Anchor-based Bluetooth Low Energy (BLE) 5.0 Positioning

A recent new paper, BLE-Based Indoor Localization: Analysis of Some Solutions for Performance Improvement, focuses on improving the performance of indoor localisation using an anchor-based system based on Bluetooth Low Energy (BLE) 5.0 technology, specifically employing the Received Signal Strength Indicator (RSSI) for distance estimation. Different solutions to enhance this localisation technology’s performance are explored, with an emphasis on combining various approaches to identify the most effective one. These solutions include different RSSI signal conditioning, anchor–tag distance estimation techniques and methods for estimating the unknown tag position.

An experimental analysis was conducted in a complex indoor environment, marked by the continuous movement of working staff and numerous obstacles. The results showed that the exploitation of multichannel transmission, using RSSI signal aggregation techniques, significantly improved the localisation system’s performance, reducing the positioning error from 1.5 meters to about 1 meter.

Other solutions, such as RSSI signal filtering, distance estimation with an empirical propagation model or Machine Learning (ML), numerical optimisation and ML models for estimating the tag’s unknown position, also impacted performance but to a lesser extent. These solutions resulted in either a decrease or an increase in positioning errors, depending on the specific combination of solutions adopted.

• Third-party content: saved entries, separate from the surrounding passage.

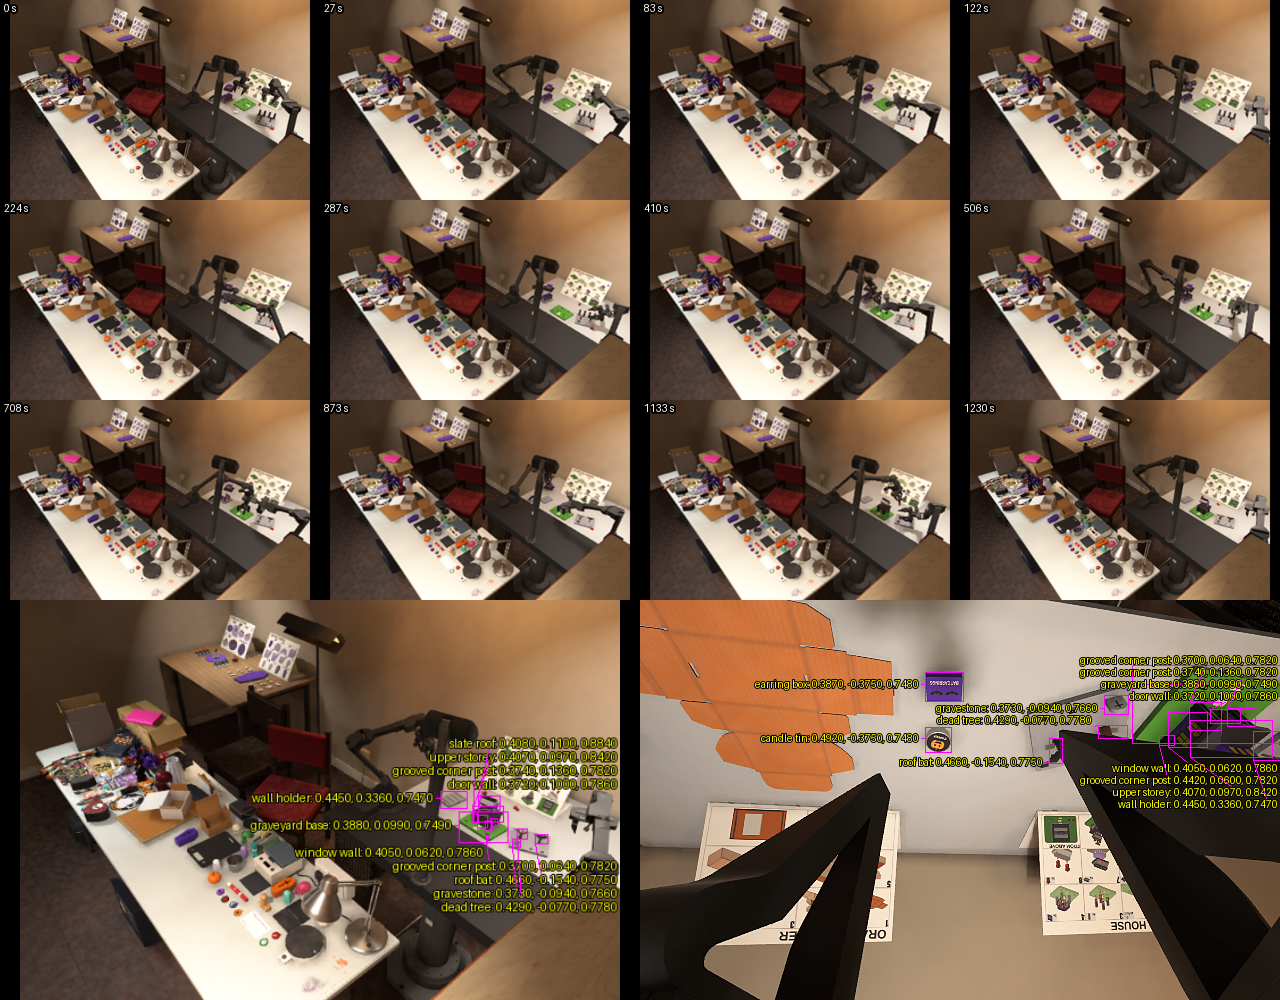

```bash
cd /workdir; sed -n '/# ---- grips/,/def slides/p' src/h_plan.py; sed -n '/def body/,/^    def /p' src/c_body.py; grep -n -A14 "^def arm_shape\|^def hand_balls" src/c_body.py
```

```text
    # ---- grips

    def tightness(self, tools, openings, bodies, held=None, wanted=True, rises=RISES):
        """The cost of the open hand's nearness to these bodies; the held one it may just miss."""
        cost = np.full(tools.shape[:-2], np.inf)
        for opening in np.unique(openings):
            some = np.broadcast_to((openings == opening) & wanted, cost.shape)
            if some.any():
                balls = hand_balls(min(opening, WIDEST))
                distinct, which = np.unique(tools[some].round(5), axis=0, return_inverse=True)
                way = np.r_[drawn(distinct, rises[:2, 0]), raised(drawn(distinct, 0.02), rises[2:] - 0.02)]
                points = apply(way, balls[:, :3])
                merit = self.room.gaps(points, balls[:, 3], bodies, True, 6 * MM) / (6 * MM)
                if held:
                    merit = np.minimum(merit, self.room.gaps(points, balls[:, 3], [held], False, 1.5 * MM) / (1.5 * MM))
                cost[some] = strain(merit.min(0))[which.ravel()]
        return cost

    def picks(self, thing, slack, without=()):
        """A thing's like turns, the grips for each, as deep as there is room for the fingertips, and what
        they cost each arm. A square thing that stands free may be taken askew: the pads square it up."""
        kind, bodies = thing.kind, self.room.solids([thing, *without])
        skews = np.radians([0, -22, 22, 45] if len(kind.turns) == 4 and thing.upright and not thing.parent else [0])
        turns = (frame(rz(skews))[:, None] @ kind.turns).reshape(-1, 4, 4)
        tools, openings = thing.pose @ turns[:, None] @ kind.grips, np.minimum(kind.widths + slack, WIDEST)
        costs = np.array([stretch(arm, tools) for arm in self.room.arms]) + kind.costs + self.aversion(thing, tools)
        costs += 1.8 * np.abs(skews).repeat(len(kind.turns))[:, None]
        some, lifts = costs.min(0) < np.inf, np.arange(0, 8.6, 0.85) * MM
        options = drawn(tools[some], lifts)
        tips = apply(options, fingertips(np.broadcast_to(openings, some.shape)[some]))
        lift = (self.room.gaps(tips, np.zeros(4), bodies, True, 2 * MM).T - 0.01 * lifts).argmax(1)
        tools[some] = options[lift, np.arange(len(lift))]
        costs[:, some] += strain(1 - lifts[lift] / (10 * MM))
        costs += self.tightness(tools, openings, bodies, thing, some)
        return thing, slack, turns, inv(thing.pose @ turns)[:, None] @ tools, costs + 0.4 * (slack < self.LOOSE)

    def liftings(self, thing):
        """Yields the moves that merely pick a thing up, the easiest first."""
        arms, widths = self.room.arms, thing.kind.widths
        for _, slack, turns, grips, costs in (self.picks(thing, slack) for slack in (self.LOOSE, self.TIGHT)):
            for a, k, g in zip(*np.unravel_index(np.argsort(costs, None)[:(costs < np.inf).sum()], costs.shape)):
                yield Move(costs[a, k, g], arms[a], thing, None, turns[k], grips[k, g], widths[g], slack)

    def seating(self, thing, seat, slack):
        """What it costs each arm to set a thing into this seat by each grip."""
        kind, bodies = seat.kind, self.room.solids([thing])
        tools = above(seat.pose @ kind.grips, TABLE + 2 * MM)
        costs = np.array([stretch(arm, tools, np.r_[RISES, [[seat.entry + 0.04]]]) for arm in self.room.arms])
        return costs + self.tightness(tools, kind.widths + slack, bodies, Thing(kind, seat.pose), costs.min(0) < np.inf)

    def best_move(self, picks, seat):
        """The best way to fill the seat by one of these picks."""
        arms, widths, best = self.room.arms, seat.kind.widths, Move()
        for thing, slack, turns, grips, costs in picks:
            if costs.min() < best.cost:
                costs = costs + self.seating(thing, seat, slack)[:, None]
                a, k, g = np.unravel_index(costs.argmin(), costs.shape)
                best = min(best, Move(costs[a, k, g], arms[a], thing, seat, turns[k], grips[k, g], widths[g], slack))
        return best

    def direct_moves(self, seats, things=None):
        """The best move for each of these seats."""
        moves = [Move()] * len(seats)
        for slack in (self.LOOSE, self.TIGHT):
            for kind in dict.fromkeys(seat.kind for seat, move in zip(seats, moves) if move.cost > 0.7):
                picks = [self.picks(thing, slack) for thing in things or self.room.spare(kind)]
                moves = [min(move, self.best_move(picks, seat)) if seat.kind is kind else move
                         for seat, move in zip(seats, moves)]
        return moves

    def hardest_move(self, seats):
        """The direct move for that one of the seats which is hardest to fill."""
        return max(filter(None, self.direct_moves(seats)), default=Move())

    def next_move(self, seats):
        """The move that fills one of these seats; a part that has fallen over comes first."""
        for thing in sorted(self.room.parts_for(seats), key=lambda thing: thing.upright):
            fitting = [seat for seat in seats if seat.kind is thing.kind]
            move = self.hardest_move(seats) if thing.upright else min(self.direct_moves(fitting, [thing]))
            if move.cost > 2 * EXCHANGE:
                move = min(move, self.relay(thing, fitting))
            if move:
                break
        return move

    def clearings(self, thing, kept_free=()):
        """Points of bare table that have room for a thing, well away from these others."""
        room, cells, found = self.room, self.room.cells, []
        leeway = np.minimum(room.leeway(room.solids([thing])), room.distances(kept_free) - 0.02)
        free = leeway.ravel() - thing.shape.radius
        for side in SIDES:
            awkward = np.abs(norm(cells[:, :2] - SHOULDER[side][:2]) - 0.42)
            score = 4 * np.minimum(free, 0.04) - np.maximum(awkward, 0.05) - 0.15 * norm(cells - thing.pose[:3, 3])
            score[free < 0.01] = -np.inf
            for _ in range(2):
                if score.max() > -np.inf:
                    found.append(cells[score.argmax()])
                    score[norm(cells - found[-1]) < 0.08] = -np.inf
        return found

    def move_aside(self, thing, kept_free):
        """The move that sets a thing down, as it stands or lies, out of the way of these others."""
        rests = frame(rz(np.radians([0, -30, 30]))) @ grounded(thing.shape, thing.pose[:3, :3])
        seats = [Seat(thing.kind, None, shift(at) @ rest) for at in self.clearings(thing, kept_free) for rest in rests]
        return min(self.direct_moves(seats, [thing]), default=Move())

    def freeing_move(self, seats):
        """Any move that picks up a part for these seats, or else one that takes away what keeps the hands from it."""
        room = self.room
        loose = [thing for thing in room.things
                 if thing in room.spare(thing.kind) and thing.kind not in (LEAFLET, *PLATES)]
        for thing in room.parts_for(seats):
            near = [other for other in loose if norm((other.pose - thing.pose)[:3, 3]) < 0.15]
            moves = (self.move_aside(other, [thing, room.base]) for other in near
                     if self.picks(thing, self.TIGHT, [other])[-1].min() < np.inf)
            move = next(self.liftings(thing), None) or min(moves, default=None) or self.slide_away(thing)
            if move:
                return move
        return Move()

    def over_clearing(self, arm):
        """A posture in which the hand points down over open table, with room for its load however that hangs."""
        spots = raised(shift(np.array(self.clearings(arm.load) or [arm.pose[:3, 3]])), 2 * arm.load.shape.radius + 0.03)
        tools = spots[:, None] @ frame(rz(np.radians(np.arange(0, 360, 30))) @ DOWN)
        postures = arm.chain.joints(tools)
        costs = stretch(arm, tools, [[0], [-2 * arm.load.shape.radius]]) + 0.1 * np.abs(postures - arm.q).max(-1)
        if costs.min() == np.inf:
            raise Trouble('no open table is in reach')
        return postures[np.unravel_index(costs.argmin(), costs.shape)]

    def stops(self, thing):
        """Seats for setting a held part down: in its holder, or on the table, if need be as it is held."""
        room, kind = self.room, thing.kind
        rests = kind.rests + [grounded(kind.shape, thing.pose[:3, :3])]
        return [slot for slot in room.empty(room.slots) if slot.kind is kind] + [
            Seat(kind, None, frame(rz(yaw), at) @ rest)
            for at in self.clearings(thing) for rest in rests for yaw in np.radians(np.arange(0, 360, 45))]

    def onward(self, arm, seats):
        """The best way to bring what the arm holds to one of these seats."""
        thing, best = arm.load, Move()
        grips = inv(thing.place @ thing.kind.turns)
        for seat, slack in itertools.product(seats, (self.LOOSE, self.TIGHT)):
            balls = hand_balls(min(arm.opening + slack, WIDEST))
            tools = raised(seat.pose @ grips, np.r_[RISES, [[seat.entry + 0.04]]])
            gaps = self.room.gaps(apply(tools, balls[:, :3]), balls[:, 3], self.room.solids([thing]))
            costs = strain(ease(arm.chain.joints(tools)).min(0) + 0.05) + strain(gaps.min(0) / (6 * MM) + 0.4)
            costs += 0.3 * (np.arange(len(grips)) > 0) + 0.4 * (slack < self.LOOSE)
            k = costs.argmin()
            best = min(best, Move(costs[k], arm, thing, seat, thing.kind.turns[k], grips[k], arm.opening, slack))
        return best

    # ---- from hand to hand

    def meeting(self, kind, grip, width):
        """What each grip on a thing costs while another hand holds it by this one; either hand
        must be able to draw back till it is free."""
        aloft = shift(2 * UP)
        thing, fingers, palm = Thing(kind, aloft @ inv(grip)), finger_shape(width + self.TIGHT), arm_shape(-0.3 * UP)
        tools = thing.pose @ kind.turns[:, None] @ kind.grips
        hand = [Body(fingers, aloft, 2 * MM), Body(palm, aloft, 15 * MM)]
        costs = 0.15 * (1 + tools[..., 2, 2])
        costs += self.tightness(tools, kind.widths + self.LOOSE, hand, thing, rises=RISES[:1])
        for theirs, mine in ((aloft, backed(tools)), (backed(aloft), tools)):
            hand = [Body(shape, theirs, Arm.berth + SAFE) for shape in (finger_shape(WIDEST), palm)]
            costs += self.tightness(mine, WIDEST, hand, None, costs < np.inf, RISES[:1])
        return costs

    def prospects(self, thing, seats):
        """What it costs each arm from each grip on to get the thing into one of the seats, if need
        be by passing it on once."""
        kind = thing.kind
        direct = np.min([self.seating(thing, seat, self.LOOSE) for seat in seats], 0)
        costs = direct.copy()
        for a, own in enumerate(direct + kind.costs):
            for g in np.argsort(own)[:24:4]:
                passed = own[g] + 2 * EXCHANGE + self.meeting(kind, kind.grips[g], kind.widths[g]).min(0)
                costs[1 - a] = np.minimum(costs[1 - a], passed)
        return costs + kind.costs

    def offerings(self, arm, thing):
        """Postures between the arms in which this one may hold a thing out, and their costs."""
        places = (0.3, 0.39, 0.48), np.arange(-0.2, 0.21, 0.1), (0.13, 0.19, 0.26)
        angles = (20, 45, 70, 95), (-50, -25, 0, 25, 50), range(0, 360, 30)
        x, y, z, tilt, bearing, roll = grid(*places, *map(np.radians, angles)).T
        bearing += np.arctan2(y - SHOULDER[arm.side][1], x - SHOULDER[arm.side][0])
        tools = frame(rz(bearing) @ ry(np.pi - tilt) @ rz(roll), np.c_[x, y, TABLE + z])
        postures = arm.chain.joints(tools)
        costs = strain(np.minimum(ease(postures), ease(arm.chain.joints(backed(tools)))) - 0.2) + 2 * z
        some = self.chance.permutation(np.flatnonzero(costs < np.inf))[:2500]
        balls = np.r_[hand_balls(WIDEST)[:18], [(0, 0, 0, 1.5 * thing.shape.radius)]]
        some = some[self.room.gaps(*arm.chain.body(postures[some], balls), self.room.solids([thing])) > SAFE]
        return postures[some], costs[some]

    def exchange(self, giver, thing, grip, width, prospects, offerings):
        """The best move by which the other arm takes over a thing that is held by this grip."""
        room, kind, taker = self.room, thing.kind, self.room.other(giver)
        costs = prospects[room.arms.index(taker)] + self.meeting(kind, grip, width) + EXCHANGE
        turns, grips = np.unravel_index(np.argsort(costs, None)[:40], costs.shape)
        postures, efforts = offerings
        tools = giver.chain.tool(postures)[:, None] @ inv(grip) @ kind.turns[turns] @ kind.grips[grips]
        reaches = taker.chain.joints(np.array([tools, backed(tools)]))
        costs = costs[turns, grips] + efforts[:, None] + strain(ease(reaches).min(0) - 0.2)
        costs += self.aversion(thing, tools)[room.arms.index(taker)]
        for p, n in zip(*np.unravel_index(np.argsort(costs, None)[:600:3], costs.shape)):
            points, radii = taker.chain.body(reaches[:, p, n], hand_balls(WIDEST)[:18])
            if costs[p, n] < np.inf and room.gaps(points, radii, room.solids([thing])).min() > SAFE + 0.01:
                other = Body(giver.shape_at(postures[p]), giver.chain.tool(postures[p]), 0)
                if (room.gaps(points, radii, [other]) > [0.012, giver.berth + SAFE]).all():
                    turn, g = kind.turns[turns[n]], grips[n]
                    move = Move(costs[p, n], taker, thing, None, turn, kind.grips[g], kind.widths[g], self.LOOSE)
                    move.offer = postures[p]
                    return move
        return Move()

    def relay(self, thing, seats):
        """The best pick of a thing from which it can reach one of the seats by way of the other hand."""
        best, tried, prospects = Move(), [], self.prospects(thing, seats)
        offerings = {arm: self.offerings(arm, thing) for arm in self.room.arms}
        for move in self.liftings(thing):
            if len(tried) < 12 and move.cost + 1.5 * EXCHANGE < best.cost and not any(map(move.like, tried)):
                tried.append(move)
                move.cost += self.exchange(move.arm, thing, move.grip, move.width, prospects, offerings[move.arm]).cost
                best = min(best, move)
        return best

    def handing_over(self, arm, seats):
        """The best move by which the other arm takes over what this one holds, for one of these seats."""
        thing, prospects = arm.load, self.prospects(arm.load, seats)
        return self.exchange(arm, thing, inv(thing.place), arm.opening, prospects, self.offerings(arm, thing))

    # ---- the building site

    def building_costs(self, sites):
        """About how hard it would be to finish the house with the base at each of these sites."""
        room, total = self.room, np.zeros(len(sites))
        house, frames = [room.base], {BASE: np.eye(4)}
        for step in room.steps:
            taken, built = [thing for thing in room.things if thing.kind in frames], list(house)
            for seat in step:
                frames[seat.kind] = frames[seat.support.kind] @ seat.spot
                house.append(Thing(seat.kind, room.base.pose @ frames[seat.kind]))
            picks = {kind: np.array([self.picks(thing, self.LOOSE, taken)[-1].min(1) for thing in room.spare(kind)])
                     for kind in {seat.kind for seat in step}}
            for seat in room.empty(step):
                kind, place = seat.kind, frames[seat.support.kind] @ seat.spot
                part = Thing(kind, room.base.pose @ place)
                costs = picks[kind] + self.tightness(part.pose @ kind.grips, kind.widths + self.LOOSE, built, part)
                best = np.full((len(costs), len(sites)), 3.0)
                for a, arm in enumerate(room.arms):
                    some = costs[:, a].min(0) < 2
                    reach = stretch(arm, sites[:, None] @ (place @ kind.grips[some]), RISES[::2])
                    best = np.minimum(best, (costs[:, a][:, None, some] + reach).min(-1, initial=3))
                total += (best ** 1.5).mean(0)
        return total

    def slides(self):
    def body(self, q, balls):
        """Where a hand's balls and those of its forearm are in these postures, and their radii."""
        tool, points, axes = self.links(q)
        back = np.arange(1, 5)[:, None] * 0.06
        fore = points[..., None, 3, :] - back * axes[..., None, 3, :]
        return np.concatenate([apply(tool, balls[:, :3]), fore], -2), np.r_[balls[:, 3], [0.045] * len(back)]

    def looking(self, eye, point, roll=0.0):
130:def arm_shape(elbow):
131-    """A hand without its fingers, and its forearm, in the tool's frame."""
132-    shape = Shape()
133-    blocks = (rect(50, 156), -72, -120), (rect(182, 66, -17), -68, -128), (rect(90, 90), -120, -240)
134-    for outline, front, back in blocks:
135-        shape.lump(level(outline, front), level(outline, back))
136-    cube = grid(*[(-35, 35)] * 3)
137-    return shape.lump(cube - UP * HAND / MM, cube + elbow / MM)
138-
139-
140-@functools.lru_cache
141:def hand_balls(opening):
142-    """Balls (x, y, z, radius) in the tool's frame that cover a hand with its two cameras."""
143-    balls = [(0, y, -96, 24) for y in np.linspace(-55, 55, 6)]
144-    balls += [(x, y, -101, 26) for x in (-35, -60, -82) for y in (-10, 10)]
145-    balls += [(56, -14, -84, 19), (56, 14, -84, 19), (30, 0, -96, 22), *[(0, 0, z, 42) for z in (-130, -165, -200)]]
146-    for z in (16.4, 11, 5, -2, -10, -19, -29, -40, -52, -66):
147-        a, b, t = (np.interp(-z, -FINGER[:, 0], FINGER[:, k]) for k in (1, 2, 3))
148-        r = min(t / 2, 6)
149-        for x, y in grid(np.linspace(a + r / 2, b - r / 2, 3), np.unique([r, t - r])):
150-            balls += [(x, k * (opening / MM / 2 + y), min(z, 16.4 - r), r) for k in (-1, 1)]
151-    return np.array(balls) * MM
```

The study’s findings suggest that the use of multichannel transmission and the combination of RSSI signals from different transmission channels are crucial for achieving optimal performance. This approach leverages the full potential of BLE 5.0 technology and is the most significant factor in reducing positioning errors. The paper concludes that the results can guide designers in choosing appropriate solutions based on the desired accuracy of the localisation system. However, it’s noted that the results are specific to the tested conditions and may vary under different operating scenarios.